Uno dice memoria y parece que habla del pasado, pero la memoria está en el aquí y ahora, eso que llamamos memoria es un valor vivo, como el ganado en pié o la onza troy.
Esta pandemia no ha hecho más que opacar relumbres y acicatear los detalles. Naturalmente asociamos memoria a recuerdo, abriendo un abanico que recorre desde los detalles de asuntos íntimos hasta los que quedaron grabados de la vida pública o política.
A ver si nos vamos entendiendo, el pasado, lo anterior, la frase “…no mires para atrás…”, no son más que los desgastados artilugios de los exprimidores de limones ya exprimidos que lucran con el olvido.
Es ese acopio de imágenes, sensaciones, percepciones sensoriales, que son capturas de vida no vivida sino por vivir, nadie puede decirnos que el tiempo corre para adelante, que hoy es antes que mañana, que el futuro está después del presente. Esta pandemia puso patas para arriba el estar en la vida, es la memoria la que nos permite proyectar un futuro puente entre algo que llamábamos “normalidad” y ese otro algo que llamamos “nueva normalidad”. A pura memoria se inventa el camino.
Parecería entonces que la memoria tiene la forma de una trama sensorial donde se imprime una imagen. ¿Pero se imprime un conjunto organizado, con cierta forma de relato articulado o es más bien un archipiélago de recuerdos, citas, sensaciones, pensamientos, mini peliculitas o retazos de sueños? ¿Islas Flotando en qué mares? Y además, ¿por qué esas islas y no otras?

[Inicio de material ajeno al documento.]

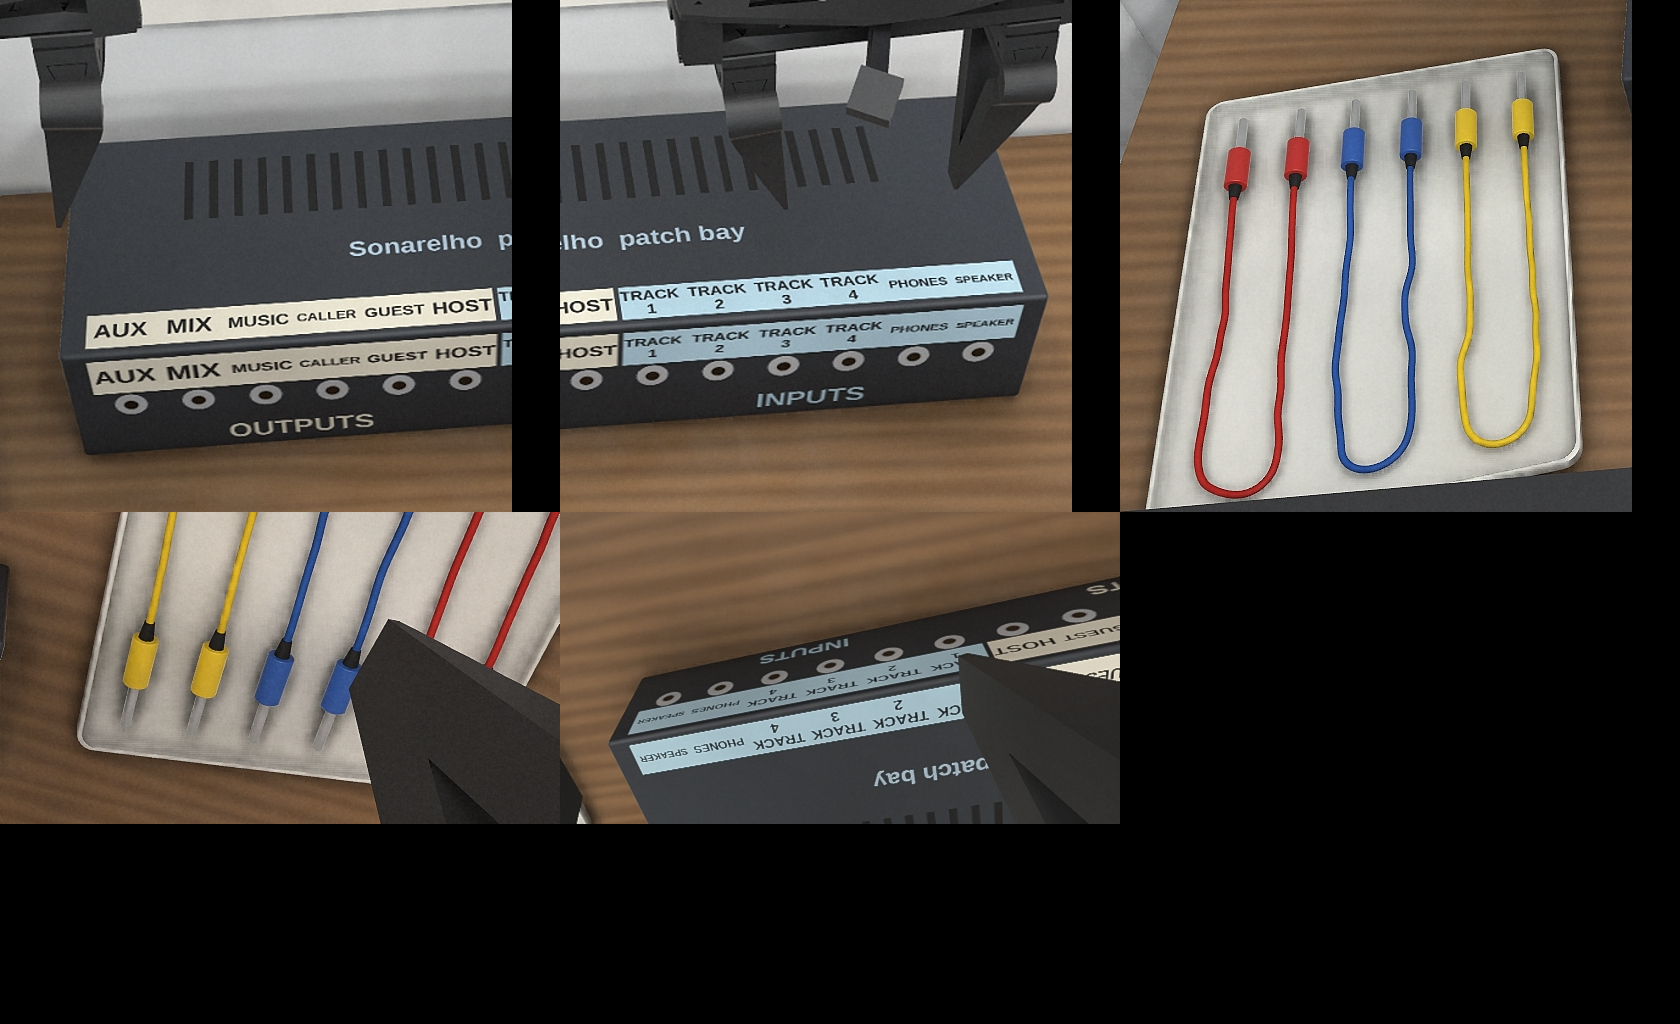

Uno elige de alguna manera su memoria, que no es más ni menos que el todo, no solo lo que se recuerda (lo que volvemos a pasar por el corazón) sino también lo que olvidamos. Ese archipiélago se conecta con vida concreta, construye las decisiones de un ser humano. Es de seres humanos mantener con vida la memoria. Se la escucha, es imposible que no esté viva, esto la experimentamos en el teatro sin ir más lejos.
Los inicios de los métodos y sistemas de formación actoral coinciden con los primeros estudios y ensayos de psicología. Es bien conocida la influencia que Theódule Ribot y sus estudios sobre la memoria, tuvieron sobre Konstantín Stanislavsky y sus primeras investigaciones. Ribot clasificaba la memoria en tres rubros, por así decirlo, uno la memoria fáctica y consciente aquella que recuerda lo hablado ayer o el recorrido del bus.
Otra la del cuerpo, aquí se alojan ciertas destrezas como saber andar en bicicleta, en cuanto nos subimos, así hayan pasado años, logramos mantener el equilibrio y hacer rodar la bicicleta.
Finalmente la sensorial, recordamos olores, texturas, sueños, impresiones. Éstas últimas son imágenes sensoriales que quedan impresas, estampadas en la memoria y casi siempre son acompañadas por una emoción.
Eran los tiempos de un cambio de paradigma en la actuación europea, donde se conjugaron autores como Anton Chéjov, con la irrupción de nuevos públicos, la fotografía y la luz eléctrica.
Empezaban a ganar la escena personajes incompletos, que desconocían sus propios deseos, de diálogos donde se dice poco y se oculta mucho, burgueses parecidos a nosotros pero con mucho menos psicoanálisis encima.
Ya no servían para actuar los especialistas en roles que manejaban cierto modos del habla y el gesto que les permitía llevar adelante un catálogo de “tipos”.
Hace falta la memoria, que no es un arcón de recuerdos en desuso, para estos actores será su campo de trabajo. Parte de su trabajo era construir una memoria que alimente, que sostenga la producción de una subjetividad verosímil para el realismo.
Se escuchaba decir a algunos directores de teatro que su trabajo era “poner de pié” la obra o dotar de vida el texto.
La memoria es combustible que sostiene la energía de la escena, mantener al espectador activo conectando lo que percibe con su identidad y su comunidad, tejiendo la trama de aquello que conmueve.
Quizás el trabajo del actor y del director es construir memoria, algo que estampe retazos de vidas, a transformarse en pequeños exabruptos de un islote del archipiélago de la memoria colectiva.